王總管循著昭帝生前旨意找到了傳位遺詔——奉天承運皇帝,詔曰:朕年邁體衰,而諸皇子不幸,皆早逝,今唯留一幼子。然幼子何以堪負護國守民之重任?長公主霽明琰,智慧仁德,深得民心,實為繼位之佳選。朕決意傳位與長公主霽明琰,望其不負朕望,使大霽國泰民安,永世流芳。

聖旨一出,朝野為之震動,霽明琰卻沒有受到太大阻礙。兩年時間,已足夠她將朝堂大換血。她極力提高民間女性地位,現在不少女子經商為官,霽明琰如今民望極高。

霽明琰登基後的第一把火,便是由岑晚監斬,將謀害昭帝的罪魁禍首公叔研於無門斬首。

在岑晚努力下,民間迷信風氣已經息了大半,而這最後一盆水,便是公叔研之死。他作為霽朝最有代表性的方士,不少座下依然借他的名聲狐假虎威,如野草生生不絕。

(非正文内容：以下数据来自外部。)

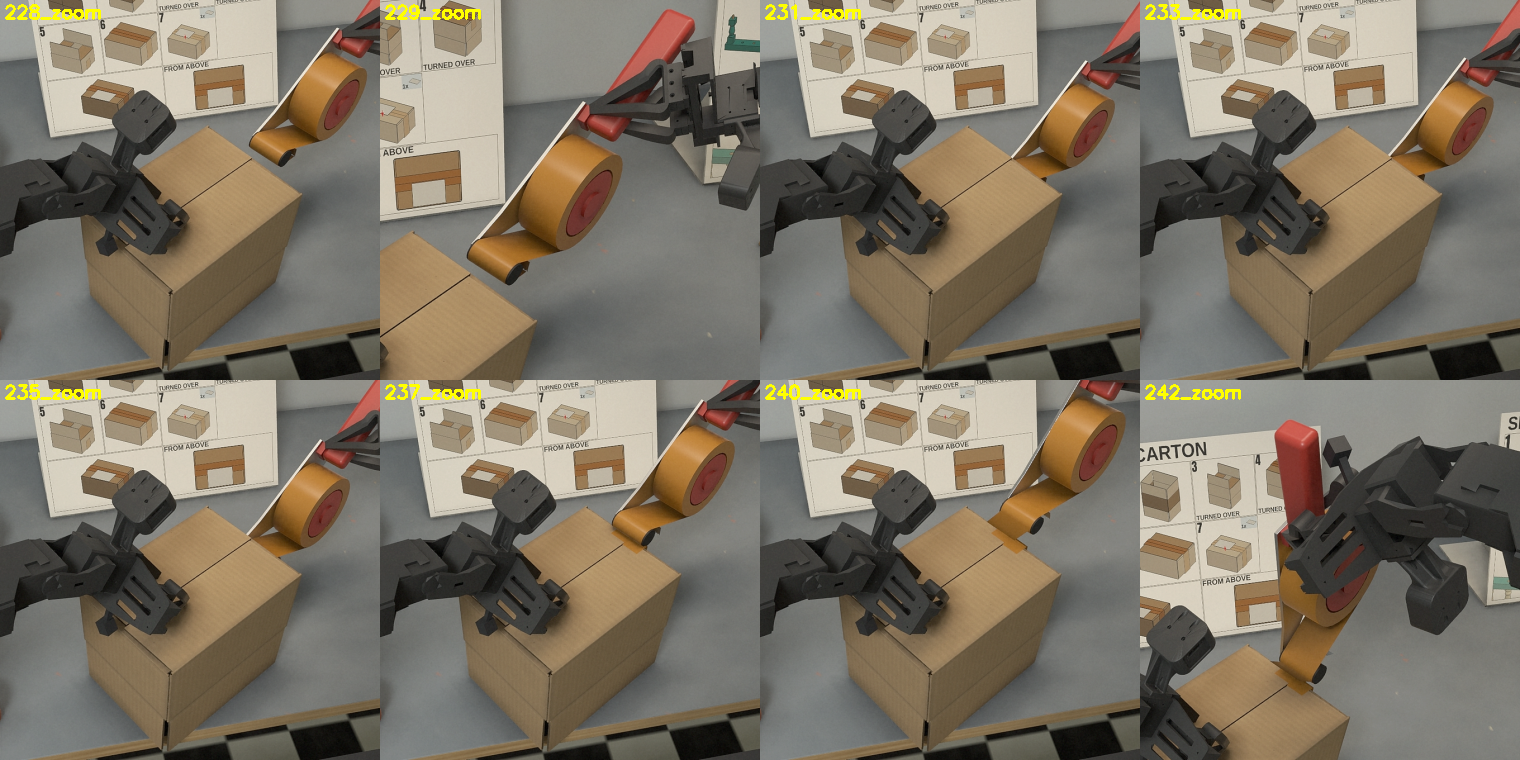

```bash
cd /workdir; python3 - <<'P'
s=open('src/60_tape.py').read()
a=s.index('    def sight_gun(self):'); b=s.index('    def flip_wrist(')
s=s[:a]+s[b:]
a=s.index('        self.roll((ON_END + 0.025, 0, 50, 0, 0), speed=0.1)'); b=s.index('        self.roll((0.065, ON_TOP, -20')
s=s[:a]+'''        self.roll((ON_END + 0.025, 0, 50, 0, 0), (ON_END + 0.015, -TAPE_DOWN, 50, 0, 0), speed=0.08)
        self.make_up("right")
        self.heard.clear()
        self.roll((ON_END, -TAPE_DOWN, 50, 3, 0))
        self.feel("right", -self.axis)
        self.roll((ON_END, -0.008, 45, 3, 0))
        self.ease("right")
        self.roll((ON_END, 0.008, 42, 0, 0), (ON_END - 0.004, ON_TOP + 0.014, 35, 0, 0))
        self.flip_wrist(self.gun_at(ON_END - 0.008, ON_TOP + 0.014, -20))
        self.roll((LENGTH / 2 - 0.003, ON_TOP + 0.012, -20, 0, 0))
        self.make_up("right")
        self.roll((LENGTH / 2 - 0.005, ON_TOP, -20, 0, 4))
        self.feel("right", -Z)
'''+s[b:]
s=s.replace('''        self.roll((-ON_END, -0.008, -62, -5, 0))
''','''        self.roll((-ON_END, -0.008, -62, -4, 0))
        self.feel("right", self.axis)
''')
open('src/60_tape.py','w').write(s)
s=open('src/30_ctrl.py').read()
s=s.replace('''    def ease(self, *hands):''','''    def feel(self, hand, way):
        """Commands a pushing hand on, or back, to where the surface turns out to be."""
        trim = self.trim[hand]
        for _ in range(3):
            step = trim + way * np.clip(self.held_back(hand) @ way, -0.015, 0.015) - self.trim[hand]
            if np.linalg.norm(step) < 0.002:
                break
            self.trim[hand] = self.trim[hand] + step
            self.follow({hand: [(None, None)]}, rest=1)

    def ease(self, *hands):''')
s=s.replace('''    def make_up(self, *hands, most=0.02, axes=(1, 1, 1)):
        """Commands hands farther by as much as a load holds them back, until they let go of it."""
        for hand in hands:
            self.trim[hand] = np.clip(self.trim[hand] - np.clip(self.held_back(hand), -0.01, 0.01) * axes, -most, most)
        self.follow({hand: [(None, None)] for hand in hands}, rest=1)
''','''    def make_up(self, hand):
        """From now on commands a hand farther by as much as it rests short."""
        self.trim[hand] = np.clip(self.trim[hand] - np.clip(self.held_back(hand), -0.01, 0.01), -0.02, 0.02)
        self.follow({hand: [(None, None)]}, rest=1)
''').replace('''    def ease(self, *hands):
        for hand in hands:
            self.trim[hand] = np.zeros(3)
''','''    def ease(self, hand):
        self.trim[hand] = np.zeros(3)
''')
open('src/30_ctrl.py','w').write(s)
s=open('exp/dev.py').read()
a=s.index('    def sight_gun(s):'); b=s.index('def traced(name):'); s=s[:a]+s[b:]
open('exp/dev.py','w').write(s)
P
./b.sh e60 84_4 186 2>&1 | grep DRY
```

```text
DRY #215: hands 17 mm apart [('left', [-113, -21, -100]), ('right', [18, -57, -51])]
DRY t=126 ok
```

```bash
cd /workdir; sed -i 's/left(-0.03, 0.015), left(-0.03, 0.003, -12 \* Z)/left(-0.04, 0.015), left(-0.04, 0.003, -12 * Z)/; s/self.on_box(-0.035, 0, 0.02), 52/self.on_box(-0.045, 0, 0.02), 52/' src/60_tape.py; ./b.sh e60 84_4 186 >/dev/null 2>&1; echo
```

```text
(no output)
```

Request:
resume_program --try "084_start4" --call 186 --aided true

“今日請大家共同見證,國師大人是否當真如傳聞班刀劍不侵!”

一句話擲地有聲的同時,監斬牌應聲落地。

果真沒什麽金剛不壞之身,砍瓜切菜般,劊子手的刀輕而易舉削下公叔研的頭,軲轆軲轆滾了兩圈,沾滿灰土。

今日之後,那些坑蒙拐騙之賊連夜收拾家當,逃去他鄉,只怕走晚一日被那些百姓生生撕碎。

但怎麽逃得掉?大理寺當日張榜,凡是被騙的百姓,均可至大理寺報案,由畫師描繪犯人畫像,謀財以債償,害命以命抵。

又是一年海晏河清,薛寒星獲封赤澤侯,民間還為此議論一段時日。大理寺卿岑晚為玄燁侯,這赤澤侯與之正相對。

“這有什麽奇怪的,跟你們說,我老家是江州城的,這兩位可是總角之交!”

他們身後的桌旁坐著的兩位青年相視一笑,正是岑晚與薛寒星。他們今日方才與霽明琰請辭,去游歷四方,考察各地官員。

包中,一鑲金錦書露出一角,那是當今聖上親賜“婚書”。

縱暮色向晚,黑夜漫長,我心有所向,直抵寒星。